With the disintegration of SFR Yugoslavia followed by wars, the UN trade embargo, and the resulting severe financial crisis that hit Serbia, Ekspres circulation nosedived.

In 1999, during NATO's bombardment of Serbia, the paper became the centerpiece of controversy due to a commentary published in the April 5, 1999 issue titled "Ćuruvija dočekao bombe" (Ćuruvija Greeted the Bombs) about a prominent journalist Slavko Ćuruvija. Ćuruvija was essentially accused of being happy about the fact that Serbia suffers daily NATO air raids. The piece was even referenced on RTS television's (Serbian state TV, also firmly under Milošević's control at the time) central evening newscast Dnevnik 2 on April 4, the night before the issue went to news stands. When Ćuruvija got assassinated six days later on April 11, 1999, many pointed to the article and its mention in the newscast as part of groundwork for the murder, meant to dehumanize Ćuruvija and desensitize the public to the news of his impending death. Widely held view is that Milošević's wife Mira Marković ordered both the article and Ćuruvija's subsequent murder.

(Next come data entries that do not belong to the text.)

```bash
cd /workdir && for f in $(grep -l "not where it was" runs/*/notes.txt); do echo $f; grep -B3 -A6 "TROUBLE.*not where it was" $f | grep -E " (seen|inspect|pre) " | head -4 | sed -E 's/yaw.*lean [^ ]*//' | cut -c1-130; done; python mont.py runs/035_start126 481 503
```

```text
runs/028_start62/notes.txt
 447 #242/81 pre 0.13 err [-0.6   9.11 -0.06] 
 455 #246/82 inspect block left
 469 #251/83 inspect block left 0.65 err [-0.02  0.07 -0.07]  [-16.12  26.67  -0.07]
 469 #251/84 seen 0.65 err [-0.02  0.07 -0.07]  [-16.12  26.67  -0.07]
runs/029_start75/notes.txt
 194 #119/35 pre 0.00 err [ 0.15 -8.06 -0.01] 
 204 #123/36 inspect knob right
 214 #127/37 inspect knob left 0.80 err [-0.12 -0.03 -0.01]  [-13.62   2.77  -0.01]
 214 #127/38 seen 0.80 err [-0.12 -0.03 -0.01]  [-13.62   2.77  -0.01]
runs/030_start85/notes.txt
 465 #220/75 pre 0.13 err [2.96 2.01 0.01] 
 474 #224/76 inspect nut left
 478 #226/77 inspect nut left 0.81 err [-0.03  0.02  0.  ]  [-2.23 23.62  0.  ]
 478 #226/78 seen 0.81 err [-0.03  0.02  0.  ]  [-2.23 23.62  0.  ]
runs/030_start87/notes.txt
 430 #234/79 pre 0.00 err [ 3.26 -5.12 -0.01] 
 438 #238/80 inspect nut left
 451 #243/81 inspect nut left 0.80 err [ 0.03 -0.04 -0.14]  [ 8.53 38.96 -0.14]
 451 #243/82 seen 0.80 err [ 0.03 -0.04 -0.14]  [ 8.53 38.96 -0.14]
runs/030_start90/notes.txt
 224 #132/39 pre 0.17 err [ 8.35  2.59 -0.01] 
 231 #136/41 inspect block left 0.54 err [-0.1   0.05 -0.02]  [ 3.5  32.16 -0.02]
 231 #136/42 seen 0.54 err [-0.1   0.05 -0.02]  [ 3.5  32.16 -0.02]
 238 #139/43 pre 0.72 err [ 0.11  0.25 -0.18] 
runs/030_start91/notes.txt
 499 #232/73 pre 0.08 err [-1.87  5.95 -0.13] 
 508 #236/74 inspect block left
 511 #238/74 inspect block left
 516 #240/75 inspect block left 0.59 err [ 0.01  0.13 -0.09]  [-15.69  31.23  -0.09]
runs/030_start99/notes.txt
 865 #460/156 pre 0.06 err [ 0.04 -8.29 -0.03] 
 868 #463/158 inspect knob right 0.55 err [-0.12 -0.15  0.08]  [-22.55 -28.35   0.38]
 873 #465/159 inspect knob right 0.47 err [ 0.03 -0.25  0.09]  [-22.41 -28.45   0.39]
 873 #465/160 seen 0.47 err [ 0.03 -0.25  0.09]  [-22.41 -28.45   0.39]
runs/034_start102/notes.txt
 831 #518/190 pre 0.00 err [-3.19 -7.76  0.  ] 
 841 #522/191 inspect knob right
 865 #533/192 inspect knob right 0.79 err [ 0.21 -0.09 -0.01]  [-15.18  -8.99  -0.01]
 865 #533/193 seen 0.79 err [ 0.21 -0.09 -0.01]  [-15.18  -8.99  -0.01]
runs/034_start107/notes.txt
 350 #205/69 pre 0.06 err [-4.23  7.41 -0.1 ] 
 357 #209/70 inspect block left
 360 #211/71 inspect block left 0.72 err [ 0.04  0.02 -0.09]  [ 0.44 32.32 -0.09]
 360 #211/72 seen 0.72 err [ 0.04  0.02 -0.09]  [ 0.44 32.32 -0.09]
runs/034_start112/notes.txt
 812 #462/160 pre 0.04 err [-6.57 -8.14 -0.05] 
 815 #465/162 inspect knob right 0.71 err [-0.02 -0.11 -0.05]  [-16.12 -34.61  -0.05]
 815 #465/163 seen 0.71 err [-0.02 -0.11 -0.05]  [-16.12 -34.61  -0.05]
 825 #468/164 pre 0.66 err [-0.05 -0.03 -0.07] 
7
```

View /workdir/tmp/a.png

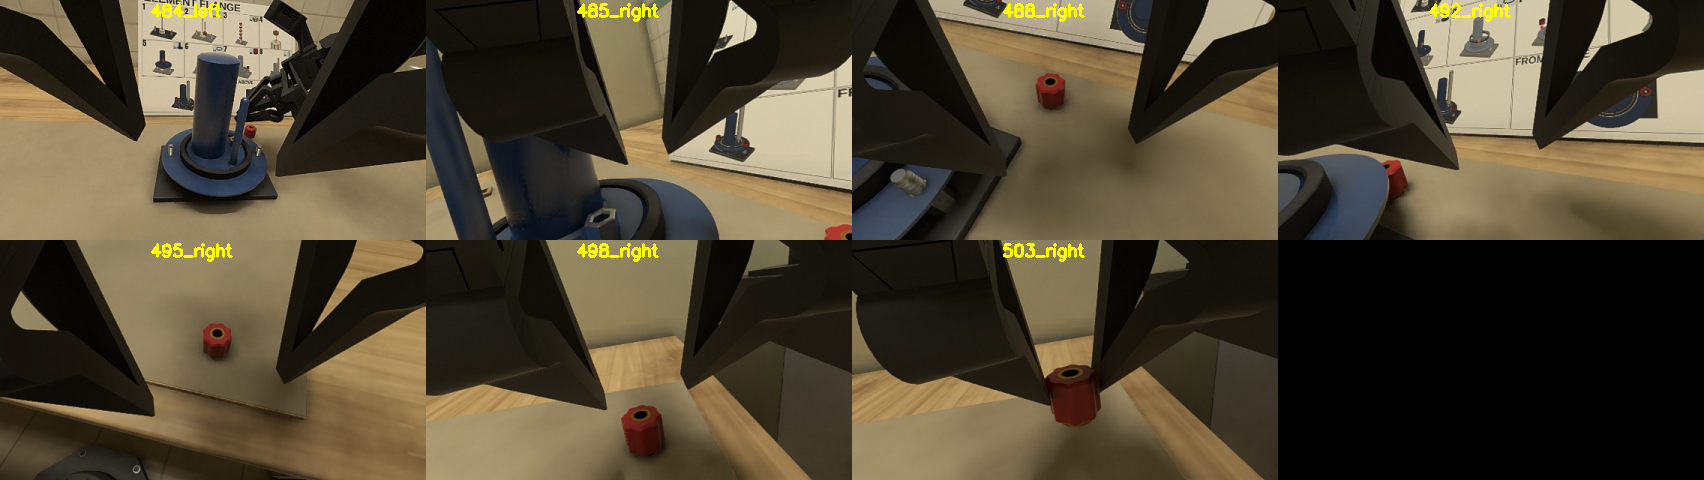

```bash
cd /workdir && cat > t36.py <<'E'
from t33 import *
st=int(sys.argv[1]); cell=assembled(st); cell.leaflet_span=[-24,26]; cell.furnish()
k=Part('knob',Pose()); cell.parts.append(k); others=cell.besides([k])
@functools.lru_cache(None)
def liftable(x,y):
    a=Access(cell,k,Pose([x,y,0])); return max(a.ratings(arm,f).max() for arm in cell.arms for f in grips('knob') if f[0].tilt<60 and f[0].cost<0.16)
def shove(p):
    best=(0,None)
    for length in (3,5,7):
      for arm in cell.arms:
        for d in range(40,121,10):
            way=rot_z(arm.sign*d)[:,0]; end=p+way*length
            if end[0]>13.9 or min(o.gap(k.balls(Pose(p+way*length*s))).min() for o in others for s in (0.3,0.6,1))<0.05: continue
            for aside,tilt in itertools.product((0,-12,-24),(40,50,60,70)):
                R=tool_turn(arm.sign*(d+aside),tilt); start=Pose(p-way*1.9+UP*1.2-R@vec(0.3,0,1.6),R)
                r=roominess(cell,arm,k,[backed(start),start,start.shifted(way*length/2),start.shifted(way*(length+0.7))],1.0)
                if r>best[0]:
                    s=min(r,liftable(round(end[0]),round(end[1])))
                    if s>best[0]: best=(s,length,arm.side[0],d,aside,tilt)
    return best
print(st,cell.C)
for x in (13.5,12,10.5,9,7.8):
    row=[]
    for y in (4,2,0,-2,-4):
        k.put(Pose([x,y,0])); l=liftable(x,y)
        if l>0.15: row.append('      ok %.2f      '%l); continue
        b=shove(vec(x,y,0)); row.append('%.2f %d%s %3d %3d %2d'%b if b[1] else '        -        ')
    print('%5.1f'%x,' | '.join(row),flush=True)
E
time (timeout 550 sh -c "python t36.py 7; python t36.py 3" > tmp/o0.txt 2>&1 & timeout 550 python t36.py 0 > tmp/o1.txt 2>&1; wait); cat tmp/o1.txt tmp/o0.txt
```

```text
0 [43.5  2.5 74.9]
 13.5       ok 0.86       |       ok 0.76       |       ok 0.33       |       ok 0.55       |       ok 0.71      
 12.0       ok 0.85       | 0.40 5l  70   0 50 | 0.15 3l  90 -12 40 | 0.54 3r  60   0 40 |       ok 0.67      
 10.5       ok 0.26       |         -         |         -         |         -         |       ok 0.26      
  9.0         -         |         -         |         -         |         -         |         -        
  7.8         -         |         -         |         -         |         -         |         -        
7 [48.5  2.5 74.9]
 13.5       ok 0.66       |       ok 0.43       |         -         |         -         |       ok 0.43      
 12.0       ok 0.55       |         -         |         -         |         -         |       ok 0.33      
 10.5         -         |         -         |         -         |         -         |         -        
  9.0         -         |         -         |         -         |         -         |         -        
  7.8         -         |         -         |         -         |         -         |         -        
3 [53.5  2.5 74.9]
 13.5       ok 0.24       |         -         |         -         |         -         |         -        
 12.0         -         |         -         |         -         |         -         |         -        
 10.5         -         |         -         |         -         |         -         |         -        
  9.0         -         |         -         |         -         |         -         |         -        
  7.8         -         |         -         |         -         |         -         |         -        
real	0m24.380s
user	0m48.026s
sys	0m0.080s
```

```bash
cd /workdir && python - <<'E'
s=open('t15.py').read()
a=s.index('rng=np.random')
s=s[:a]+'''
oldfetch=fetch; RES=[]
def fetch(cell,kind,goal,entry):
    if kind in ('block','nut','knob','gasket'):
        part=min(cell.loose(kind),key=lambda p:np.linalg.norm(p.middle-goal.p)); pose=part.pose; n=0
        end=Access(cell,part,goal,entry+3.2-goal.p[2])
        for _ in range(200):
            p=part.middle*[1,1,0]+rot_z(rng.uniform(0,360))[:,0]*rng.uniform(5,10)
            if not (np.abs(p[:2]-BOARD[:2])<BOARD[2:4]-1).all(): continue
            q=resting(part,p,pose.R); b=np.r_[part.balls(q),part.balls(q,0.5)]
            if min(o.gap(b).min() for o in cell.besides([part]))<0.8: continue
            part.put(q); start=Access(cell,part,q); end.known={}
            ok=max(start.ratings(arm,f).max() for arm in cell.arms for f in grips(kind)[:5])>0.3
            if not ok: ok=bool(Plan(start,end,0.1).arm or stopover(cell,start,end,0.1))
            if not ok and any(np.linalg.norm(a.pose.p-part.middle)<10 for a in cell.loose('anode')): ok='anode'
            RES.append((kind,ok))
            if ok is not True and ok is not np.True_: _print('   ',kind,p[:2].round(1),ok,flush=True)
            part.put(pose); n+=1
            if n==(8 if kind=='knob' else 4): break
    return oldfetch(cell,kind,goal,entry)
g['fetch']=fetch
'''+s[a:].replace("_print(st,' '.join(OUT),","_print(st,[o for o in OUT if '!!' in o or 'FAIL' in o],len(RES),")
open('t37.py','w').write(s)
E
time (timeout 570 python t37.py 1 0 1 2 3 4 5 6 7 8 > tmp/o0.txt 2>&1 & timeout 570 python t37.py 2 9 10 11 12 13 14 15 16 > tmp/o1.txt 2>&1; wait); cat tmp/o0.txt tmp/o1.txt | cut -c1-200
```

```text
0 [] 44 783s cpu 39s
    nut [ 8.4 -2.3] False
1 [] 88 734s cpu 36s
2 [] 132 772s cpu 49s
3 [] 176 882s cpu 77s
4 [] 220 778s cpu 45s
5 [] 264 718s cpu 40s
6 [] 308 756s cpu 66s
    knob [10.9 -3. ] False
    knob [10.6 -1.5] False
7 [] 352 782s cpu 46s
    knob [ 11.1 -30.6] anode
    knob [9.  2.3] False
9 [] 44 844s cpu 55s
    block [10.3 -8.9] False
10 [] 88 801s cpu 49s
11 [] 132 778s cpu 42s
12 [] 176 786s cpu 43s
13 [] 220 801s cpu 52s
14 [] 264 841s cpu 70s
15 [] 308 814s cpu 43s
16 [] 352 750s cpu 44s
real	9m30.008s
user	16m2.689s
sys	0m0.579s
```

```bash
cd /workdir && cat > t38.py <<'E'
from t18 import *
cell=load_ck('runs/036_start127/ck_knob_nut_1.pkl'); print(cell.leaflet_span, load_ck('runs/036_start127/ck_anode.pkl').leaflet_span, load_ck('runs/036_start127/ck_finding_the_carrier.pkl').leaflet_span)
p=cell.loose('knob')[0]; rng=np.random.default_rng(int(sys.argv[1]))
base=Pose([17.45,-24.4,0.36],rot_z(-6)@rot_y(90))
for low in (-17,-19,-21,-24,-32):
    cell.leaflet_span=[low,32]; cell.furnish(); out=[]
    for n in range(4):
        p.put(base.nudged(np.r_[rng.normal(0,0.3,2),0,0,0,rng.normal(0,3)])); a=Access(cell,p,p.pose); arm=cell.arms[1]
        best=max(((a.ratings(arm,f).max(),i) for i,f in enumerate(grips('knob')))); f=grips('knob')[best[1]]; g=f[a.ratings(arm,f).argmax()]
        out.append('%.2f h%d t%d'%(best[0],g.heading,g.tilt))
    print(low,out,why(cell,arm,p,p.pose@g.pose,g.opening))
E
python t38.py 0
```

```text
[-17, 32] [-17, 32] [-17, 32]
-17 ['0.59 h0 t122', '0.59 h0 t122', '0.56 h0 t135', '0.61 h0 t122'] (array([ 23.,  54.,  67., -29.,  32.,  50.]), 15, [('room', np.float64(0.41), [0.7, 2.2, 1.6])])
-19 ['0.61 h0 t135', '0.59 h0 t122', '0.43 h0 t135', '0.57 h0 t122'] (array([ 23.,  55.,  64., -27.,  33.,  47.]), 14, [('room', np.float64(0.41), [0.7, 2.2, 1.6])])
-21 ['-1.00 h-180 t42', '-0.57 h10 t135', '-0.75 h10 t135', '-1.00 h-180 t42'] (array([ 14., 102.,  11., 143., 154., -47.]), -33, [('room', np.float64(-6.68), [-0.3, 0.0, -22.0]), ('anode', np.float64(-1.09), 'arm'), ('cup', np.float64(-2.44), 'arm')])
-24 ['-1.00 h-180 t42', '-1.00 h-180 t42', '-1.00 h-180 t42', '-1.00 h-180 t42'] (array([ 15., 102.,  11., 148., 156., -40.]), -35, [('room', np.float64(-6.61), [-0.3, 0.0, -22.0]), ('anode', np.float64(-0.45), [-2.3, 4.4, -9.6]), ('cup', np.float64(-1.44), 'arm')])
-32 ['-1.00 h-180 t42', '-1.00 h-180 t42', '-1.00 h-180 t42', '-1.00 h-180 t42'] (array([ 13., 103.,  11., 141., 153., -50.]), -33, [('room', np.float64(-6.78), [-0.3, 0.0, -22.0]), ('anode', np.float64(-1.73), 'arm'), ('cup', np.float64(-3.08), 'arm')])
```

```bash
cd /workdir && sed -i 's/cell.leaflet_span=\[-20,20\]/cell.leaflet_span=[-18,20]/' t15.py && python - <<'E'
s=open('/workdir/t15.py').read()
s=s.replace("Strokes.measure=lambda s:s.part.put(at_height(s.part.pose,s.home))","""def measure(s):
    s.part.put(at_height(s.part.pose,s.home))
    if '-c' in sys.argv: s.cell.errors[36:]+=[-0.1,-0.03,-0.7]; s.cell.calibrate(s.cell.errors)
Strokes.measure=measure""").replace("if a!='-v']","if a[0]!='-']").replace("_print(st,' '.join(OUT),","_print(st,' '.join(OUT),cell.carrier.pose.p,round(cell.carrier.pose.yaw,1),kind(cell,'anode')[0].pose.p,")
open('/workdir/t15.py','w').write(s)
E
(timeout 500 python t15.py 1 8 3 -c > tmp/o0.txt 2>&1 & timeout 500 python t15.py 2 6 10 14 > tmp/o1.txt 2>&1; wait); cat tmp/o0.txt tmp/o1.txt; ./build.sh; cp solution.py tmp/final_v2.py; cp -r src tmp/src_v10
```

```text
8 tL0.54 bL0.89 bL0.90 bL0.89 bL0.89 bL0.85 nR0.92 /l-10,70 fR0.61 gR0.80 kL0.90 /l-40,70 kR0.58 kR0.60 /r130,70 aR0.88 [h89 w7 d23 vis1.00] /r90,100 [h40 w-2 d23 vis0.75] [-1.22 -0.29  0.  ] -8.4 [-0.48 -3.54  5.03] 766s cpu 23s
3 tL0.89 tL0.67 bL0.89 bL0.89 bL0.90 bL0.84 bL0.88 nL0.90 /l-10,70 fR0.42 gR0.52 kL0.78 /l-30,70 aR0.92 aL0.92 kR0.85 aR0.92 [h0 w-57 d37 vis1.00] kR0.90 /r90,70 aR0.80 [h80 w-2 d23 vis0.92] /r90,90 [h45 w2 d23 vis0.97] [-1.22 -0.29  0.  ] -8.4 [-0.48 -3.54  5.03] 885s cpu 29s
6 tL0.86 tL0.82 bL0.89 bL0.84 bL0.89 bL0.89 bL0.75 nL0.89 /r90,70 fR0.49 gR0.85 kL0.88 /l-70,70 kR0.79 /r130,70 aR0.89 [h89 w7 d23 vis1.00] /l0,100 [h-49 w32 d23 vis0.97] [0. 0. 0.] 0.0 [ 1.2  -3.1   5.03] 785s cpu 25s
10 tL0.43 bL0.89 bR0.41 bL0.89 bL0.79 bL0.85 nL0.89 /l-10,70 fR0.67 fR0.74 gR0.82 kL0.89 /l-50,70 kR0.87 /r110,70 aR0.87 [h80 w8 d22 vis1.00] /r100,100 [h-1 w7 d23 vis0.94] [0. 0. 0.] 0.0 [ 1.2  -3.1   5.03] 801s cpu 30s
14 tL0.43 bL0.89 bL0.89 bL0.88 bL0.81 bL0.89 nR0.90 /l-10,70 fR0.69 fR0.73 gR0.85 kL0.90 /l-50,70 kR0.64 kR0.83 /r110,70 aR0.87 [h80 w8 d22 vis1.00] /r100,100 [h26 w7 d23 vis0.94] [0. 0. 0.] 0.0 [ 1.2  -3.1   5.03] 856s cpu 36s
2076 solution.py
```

With its reputation severely tarnished, the paper continued after the October 2000 regime change, but its financial prospects looked very bleak.

In 2004, one last attempt to resurrect it occurred after Politika AD and WAZ-Mediengruppe formed a 50-50 joint venture. Ekspres got a visual makeover, but it still couldn't keep up and eventually folded in early 2005.